骨哨之声旁人听来如飞鸟鸣叫,可传到特定的信鸽里那就是特别的信号。
陈蔚仰望灰沉沉的天际,一只洁白的鸽子从迁徙的飞鸟中脱出,快速的来到了陈蔚的掌心中。
陈蔚仔细留心四周,远处的搜寻队似乎要赶往另一处地方。
她赶紧拿出书信放在了信鸽腿上早就准备好的小竹筒里,最后摸了摸它洁白的羽翼,放它归去,让它飞往该交差的地方。

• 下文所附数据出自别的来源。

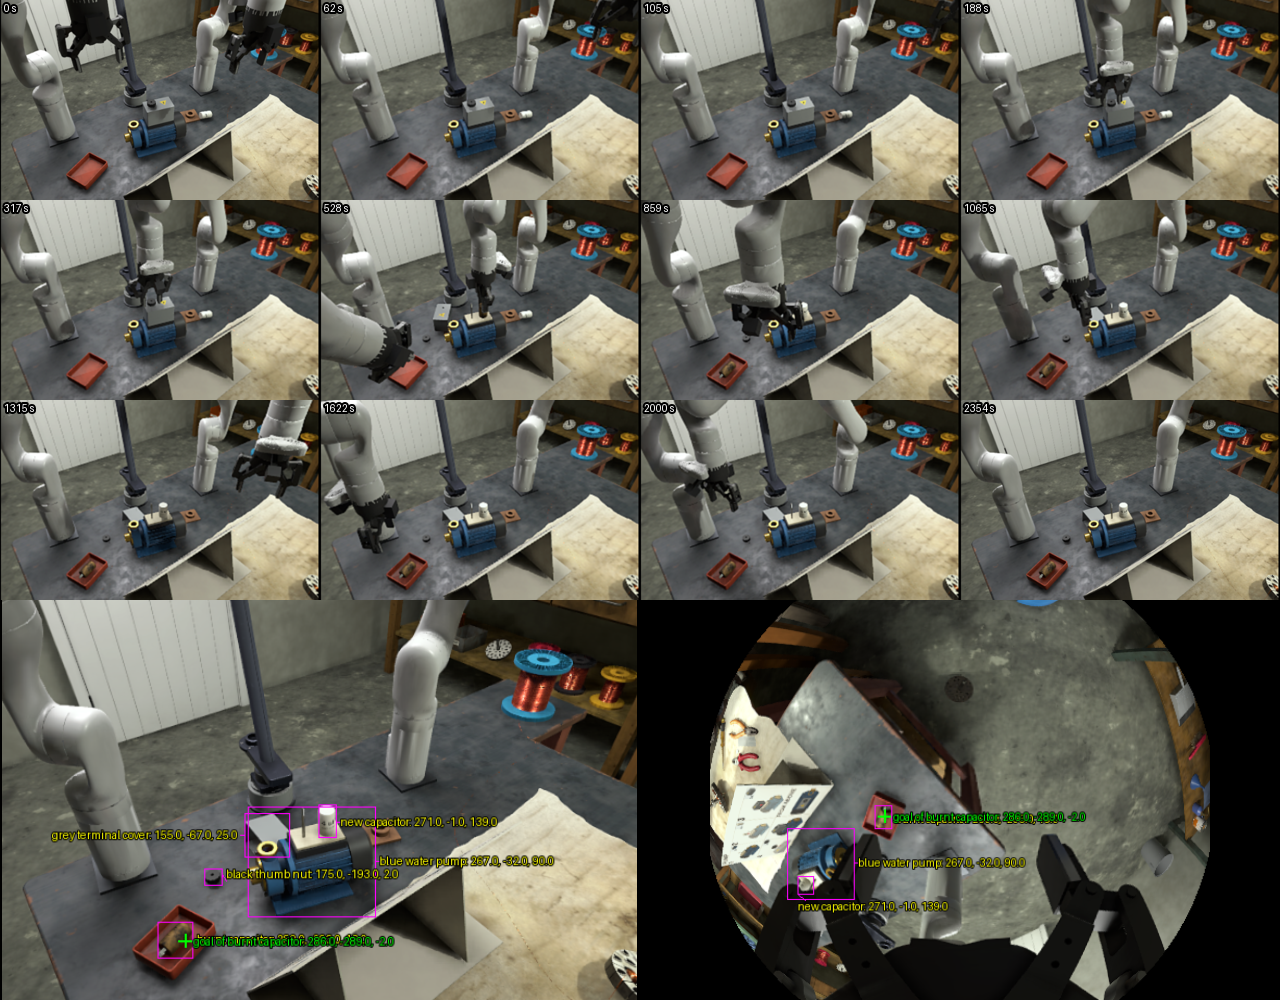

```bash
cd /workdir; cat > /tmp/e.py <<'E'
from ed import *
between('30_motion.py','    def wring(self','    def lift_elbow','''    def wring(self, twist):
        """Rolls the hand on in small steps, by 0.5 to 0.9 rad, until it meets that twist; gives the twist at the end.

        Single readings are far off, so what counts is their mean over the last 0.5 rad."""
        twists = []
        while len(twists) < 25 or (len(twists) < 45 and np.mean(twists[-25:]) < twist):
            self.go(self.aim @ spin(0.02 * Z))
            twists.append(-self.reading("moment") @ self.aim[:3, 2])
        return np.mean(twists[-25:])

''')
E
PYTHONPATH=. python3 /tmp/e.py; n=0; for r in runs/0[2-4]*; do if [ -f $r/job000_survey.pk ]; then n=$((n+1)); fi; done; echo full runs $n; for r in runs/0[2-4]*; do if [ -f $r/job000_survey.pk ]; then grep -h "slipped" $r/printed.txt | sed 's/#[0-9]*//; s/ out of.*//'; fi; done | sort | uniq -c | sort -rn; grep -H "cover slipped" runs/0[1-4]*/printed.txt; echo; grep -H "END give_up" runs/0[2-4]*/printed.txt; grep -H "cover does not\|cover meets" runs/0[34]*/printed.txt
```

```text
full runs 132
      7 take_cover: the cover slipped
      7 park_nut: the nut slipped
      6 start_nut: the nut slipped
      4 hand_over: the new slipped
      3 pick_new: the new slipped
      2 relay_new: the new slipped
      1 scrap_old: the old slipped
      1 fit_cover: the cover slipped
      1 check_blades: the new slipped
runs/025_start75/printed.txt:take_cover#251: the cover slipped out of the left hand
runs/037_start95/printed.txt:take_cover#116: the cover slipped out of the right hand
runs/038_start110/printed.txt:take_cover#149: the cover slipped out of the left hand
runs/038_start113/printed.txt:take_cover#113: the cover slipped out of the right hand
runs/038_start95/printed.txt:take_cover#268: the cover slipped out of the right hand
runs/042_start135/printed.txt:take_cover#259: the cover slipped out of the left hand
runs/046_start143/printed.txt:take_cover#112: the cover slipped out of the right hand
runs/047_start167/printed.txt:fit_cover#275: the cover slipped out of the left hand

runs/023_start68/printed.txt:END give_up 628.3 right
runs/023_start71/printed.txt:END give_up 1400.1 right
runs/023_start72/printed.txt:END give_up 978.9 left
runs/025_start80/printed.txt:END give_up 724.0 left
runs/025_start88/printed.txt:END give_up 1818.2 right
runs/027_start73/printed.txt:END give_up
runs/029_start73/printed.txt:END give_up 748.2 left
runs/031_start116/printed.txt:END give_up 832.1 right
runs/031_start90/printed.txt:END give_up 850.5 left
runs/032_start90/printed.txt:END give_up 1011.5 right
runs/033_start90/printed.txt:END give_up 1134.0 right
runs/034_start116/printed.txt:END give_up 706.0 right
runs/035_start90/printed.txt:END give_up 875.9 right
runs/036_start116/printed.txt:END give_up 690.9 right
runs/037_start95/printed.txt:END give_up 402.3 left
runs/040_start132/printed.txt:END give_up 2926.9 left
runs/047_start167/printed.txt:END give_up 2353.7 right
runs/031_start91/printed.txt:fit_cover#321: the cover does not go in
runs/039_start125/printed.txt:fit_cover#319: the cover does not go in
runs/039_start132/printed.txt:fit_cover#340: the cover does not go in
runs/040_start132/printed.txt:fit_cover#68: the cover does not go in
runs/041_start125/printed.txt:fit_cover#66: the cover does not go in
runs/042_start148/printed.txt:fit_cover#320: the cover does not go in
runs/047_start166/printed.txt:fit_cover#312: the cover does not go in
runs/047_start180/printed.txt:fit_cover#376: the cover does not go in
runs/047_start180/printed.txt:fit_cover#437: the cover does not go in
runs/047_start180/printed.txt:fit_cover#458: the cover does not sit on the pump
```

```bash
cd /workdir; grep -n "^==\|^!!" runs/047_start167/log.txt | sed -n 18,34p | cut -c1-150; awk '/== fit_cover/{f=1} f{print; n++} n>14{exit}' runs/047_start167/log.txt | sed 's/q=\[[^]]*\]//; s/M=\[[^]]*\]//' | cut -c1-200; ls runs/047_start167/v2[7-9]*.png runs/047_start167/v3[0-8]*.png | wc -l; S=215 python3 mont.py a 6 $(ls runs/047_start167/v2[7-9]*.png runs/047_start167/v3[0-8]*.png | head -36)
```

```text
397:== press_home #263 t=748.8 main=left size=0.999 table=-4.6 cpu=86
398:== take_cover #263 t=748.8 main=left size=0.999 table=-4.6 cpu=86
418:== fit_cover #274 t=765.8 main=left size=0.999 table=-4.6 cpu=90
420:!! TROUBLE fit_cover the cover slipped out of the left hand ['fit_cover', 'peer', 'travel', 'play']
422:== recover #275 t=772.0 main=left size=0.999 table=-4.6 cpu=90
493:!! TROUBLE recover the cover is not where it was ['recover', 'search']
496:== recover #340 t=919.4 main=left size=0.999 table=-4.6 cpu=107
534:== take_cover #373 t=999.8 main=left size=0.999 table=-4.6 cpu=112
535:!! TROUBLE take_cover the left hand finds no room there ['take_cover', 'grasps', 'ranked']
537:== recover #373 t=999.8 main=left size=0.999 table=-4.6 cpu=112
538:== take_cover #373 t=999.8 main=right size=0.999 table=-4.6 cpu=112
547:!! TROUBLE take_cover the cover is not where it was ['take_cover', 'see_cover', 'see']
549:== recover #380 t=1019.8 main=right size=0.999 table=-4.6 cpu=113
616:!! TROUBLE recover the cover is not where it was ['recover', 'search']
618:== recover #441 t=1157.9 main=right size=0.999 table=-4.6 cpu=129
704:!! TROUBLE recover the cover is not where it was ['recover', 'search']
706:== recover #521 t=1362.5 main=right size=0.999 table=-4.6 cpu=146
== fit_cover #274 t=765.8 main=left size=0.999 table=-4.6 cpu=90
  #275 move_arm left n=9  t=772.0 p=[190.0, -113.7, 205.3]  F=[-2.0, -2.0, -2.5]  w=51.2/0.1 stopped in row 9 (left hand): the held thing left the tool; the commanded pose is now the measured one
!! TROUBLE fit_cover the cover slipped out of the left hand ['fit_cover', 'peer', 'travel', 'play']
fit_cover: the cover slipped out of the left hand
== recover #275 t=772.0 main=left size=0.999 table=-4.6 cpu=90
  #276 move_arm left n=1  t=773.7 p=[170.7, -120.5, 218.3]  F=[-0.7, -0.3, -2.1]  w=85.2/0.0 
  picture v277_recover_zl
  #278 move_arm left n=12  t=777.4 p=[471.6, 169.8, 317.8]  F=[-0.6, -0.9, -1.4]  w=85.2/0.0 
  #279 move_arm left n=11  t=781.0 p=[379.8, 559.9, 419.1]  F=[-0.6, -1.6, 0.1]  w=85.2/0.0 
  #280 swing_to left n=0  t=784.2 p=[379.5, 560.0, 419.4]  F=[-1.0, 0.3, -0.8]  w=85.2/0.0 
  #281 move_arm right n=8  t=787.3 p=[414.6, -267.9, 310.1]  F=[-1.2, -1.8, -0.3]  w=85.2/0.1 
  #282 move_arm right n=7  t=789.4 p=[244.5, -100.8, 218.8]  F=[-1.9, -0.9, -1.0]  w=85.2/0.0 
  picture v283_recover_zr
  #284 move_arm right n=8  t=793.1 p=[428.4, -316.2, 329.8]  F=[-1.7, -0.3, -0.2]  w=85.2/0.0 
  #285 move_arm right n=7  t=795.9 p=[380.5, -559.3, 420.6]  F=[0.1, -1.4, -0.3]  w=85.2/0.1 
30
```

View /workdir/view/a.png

天空的刺眼亮光让她不由得眯起了眼,眸中一闪而过的复杂情绪淹没在了眼底。
她咬紧了下唇,决绝的转身离去。
陈蔚牵过骏马,眼珠总控制不住的想要瞟向信鸽消失的方向。
其实她在信中只是交代了这阵子棉州的情况,交代了萧韫真的情况。
萧韫真的失踪是客观事实,没有找回来同样也是客观事实。
她应该还不算,不算彻底背叛萧韫真吧……
传信的白鸽酣然的畅游在空中,一颗锋利的碎石子迎着疾风朝它袭来。
短促的呜咽过后,信鸽从空中颓然下落,在地面上砸出一个雪坑。
绣着暗纹的玄色锦靴来到已无生气的白鸽旁,骨节分明的手将它抓起,解下了它身上的信件。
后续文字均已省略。